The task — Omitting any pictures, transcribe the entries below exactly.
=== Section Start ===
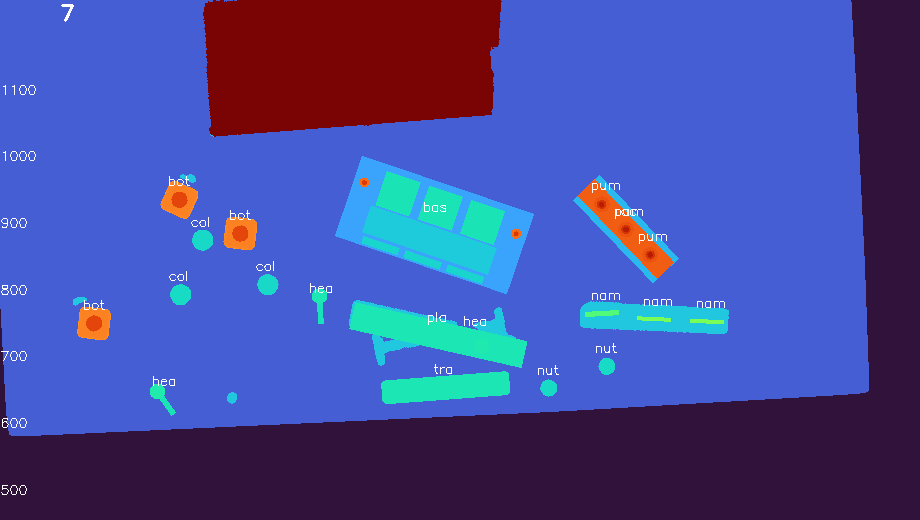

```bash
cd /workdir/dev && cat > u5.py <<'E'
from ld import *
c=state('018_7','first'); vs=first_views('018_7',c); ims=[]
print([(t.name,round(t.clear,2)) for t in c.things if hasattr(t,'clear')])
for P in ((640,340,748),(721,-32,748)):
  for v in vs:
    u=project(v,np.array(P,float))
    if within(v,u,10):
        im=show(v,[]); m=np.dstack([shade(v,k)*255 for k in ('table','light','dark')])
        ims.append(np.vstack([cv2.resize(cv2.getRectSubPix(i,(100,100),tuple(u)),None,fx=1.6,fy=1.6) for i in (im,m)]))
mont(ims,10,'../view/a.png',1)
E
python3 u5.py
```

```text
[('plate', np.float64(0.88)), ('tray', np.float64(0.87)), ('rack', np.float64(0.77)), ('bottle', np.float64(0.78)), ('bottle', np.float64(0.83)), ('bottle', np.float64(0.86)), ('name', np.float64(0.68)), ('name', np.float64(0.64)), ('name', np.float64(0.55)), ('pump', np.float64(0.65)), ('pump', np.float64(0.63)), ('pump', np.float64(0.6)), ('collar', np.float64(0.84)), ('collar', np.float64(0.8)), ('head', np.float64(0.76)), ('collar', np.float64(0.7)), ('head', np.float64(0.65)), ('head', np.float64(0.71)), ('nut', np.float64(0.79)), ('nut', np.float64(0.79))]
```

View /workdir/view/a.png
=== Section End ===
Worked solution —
```bash
cd /workdir/dev && cat > u5.py <<'E'
from ld import *
c=state('018_7','first'); vs=first_views('018_7',c); ims=[]
print([(t.name,round(t.clear,2)) for t in c.things if hasattr(t,'clear')])
for P in ((640,340,748),(721,-32,748)):
  for v in vs:
    u=project(v,np.array(P,float))
    if within(v,u,10):
        im=show(v,[]); m=np.dstack([shade(v,k)*255 for k in ('table','light','dark')])
        ims.append(np.vstack([cv2.resize(cv2.getRectSubPix(i,(100,100),tuple(u)),None,fx=1.6,fy=1.6) for i in (im,m)]))
mont(ims,10,'../view/a.png',1)
E
python3 u5.py
```

```text
[('plate', np.float64(0.88)), ('tray', np.float64(0.87)), ('rack', np.float64(0.77)), ('bottle', np.float64(0.78)), ('bottle', np.float64(0.83)), ('bottle', np.float64(0.86)), ('name', np.float64(0.68)), ('name', np.float64(0.64)), ('name', np.float64(0.55)), ('pump', np.float64(0.65)), ('pump', np.float64(0.63)), ('pump', np.float64(0.6)), ('collar', np.float64(0.84)), ('collar', np.float64(0.8)), ('head', np.float64(0.76)), ('collar', np.float64(0.7)), ('head', np.float64(0.65)), ('head', np.float64(0.71)), ('nut', np.float64(0.79)), ('nut', np.float64(0.79))]
```

View /workdir/view/a.png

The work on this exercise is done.